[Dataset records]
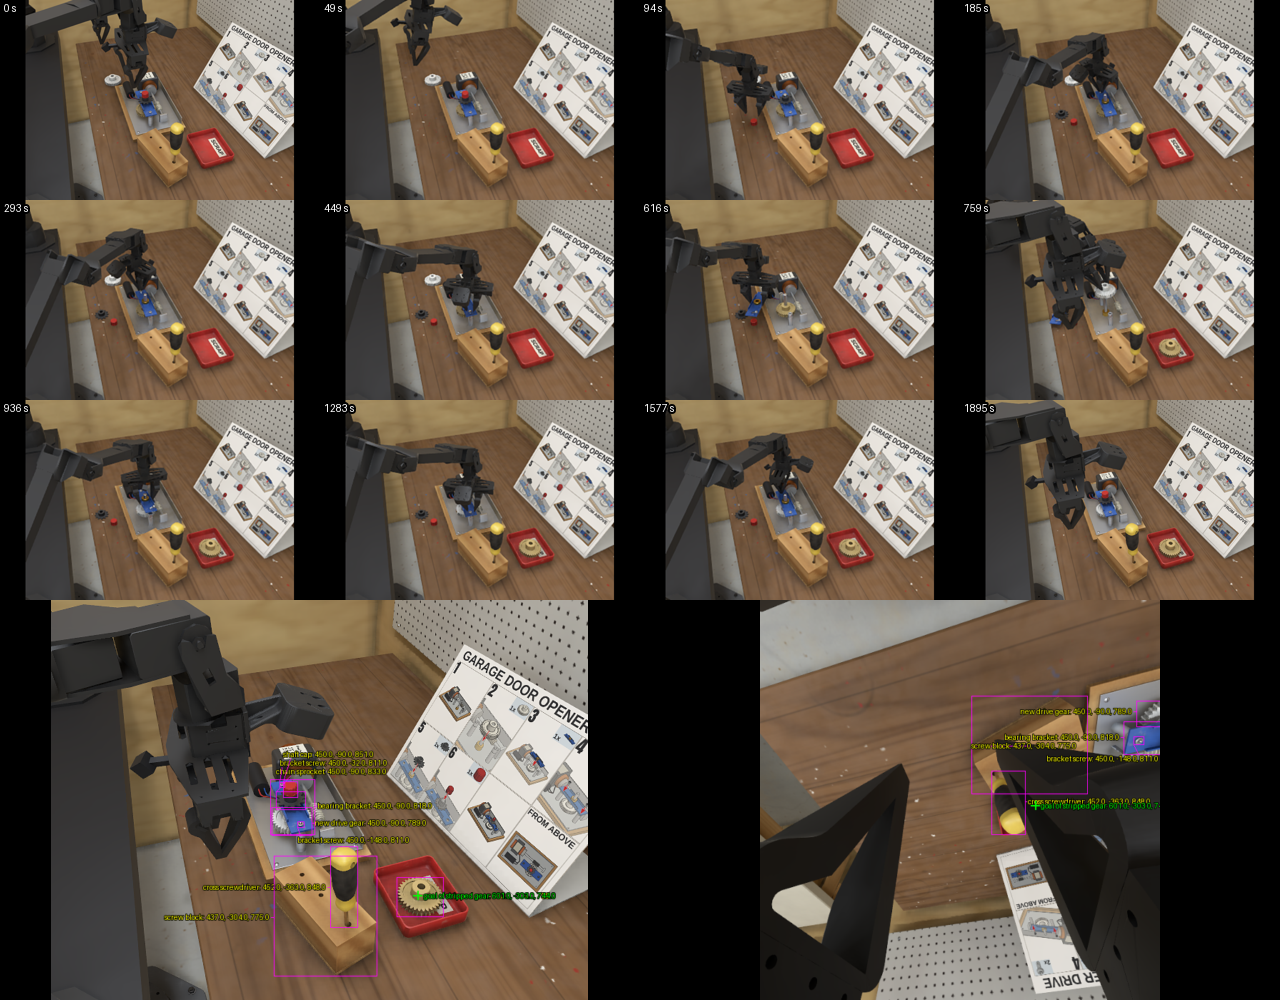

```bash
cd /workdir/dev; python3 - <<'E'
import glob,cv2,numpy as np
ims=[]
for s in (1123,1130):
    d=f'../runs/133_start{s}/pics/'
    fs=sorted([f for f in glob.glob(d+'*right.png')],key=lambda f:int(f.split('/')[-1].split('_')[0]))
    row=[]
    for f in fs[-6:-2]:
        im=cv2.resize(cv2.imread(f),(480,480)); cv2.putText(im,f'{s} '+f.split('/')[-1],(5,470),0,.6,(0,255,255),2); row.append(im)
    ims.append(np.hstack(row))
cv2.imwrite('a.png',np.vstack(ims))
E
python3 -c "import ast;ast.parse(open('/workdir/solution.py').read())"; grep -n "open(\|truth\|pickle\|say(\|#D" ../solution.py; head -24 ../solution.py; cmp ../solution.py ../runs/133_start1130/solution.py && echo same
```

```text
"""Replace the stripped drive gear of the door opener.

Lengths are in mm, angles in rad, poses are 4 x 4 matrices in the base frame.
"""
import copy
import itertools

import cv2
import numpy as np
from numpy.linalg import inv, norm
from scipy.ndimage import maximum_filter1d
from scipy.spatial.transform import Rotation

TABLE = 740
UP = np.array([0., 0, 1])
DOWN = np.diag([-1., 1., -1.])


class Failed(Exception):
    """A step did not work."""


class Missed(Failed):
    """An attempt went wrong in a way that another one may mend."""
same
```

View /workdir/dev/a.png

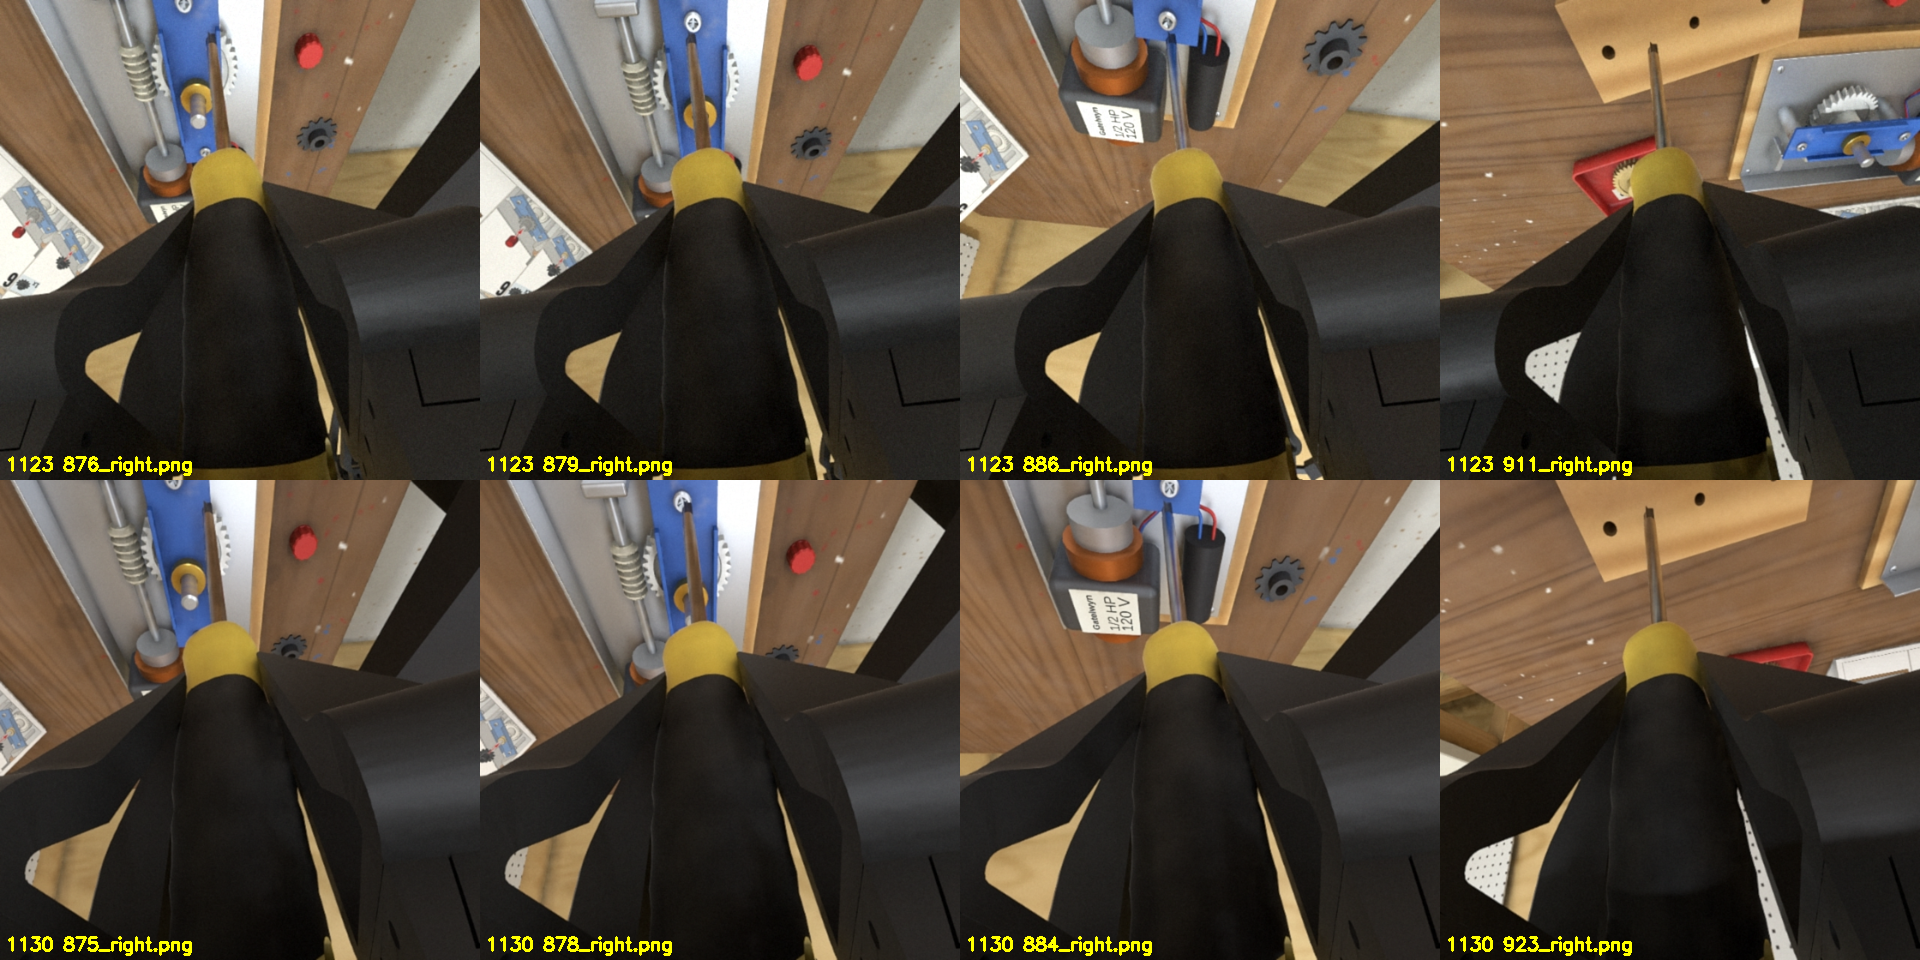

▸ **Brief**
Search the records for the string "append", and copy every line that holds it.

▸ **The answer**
        im=cv2.resize(cv2.imread(f),(480,480)); cv2.putText(im,f'{s} '+f.split('/')[-1],(5,470),0,.6,(0,255,255),2); row.append(im)
    ims.append(np.hstack(row))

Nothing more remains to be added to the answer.